A major critic of the agency is Santa Monica-based nonprofit Consumer Watchdog, which released a report this year accusing the DTSC of lax oversight of hazardous waste and failure to protect public health. Liza Tucker, an advocate at Consumer Watchdog who authored the report, welcomed the state agency's decision to shut down Exide but asked: "Why did the DTSC let this go on for decades?"

"There's no excuse for it. They knew quite a lot about the problems at the facility; it wasn't news to them," Tucker said.

The Exide plant was the last site in the state to still be operating without a full DTSC-issued hazardous waste permit as required by the 1976 Resource Conservation and Recovery Act.

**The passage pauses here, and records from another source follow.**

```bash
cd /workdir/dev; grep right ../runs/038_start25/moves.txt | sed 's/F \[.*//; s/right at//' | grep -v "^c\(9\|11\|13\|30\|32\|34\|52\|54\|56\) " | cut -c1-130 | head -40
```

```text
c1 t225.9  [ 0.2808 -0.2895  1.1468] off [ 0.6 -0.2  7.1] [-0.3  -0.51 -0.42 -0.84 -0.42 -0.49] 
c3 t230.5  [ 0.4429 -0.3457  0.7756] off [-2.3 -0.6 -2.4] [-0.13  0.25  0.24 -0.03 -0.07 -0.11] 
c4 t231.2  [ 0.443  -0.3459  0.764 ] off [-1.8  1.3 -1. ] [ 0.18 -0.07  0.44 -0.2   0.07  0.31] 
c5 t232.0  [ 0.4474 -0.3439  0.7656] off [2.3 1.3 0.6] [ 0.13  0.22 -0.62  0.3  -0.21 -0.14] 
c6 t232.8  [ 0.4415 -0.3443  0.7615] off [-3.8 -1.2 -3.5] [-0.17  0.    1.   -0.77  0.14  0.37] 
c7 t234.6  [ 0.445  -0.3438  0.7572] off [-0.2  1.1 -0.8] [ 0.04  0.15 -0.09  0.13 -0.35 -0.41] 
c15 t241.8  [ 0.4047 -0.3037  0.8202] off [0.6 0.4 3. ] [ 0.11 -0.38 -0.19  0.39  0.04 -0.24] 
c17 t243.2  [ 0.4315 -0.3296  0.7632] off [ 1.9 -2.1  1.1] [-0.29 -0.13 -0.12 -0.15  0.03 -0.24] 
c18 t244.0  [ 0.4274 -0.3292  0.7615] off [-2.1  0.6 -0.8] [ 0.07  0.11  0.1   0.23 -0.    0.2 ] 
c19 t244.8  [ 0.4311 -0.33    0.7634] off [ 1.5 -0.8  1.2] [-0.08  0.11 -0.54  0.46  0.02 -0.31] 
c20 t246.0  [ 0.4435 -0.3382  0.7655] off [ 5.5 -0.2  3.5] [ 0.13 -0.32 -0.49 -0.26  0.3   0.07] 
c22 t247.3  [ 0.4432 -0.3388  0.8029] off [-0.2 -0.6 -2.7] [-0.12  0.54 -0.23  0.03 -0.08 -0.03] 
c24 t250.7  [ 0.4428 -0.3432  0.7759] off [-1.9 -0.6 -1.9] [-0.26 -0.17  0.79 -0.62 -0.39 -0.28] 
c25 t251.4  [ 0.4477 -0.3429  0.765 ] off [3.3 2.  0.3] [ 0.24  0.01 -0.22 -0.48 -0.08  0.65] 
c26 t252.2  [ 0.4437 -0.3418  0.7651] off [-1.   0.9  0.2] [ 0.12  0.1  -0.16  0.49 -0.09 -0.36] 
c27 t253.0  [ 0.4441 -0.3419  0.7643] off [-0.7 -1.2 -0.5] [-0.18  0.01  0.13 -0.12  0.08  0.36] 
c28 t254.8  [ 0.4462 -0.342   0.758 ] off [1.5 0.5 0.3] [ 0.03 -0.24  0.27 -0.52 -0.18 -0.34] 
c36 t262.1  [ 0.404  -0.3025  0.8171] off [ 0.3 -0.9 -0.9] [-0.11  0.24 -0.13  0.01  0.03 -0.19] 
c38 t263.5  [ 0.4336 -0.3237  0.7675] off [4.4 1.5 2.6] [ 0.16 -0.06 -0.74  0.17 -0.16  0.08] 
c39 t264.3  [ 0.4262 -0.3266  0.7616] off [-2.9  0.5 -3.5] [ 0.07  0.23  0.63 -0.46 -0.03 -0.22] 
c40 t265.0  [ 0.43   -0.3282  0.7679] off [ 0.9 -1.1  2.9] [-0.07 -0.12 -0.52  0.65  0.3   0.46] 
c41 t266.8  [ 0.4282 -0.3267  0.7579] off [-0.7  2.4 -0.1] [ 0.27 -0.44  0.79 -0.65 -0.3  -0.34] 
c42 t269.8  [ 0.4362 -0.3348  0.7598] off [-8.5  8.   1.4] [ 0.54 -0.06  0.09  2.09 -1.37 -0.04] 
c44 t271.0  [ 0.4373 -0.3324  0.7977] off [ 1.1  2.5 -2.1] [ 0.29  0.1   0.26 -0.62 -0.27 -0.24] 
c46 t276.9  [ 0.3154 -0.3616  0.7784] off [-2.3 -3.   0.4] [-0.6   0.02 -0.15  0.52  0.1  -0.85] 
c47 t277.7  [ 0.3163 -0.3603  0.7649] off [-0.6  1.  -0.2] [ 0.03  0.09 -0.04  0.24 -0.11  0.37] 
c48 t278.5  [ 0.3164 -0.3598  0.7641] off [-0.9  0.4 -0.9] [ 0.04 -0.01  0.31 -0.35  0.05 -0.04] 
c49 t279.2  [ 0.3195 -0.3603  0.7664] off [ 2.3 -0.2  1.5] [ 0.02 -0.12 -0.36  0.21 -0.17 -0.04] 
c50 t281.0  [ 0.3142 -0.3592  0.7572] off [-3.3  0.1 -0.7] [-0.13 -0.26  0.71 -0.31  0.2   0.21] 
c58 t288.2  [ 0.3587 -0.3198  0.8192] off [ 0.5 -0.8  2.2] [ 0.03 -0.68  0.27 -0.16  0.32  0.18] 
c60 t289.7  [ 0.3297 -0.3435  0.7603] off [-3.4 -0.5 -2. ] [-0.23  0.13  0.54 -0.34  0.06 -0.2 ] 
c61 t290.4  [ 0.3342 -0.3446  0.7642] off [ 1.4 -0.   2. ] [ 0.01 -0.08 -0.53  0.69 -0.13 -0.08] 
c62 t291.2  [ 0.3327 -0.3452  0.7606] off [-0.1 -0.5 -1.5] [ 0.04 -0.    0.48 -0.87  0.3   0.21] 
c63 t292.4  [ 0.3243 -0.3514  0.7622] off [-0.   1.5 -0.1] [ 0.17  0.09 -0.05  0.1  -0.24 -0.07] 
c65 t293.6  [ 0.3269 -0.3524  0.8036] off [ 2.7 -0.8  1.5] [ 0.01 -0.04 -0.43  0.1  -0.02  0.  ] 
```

The agency has worked for the past two years to accelerate its review and cleanup at the site and it ordered the plant to close once it had the evidence it posed an unacceptable public health risk, according to a statement from DTSC Director Debbie Raphael when she announced the closure last week.

"With more than 30 million cars in California, we clearly need an effective method of recycling the millions of used automotive batteries that are generated each year," Raphael said. "Placing these batteries in a landfill wastes an important resource and can pose significant risks if not handled properly. But recyclers must also play by the rules."

Exide Technologies did not respond to several requests for comment. Los Angeles-based Sheppard, Mullin, Richter & Hampton LLP, which is representing Exide, also did not comment.

The pollution problems have spawned other legal headaches for the company – Los Angeles-based Glancy Binkow & Goldberg LLP filed a securities class action against Exide last month citing the pollution problems as well as the company's moves to restructure its debt. Loritz v. Exide Technologies, 13-CV-2607 (C.D. Cal., filed April 15, 2013). Other firms also have filed shareholder suits.

Attorneys at Glancy Binkow did not return calls seeking comment but in court filings accused Exide of hiding its liabilities from shareholders and that "after the above revelations seeped into the market the company's shares were hammered by massive sales sending them down approximately 46 percent, eviscerating more than $90 billion in market capitalization." The stock price has dropped further since then.

The Los Angeles city attorney's office is also looking into potential legal action against Exide at the request of Jose Huizar, a city councilman who represents parts of Los Angeles near the Exide plant.

City Attorney Carmen Trutanich said his office is investigating what legal remedies it can pursue, including possibly bringing claims under the state's toxics warning law, Proposition 65. That law requires businesses to notify the public if they could be exposed to unsafe levels of chemicals that cause cancer or reproductive harm.

"I want to make sure that Prop 65 is not our only remedy," he said, "because the danger to the public is not just Prop 65."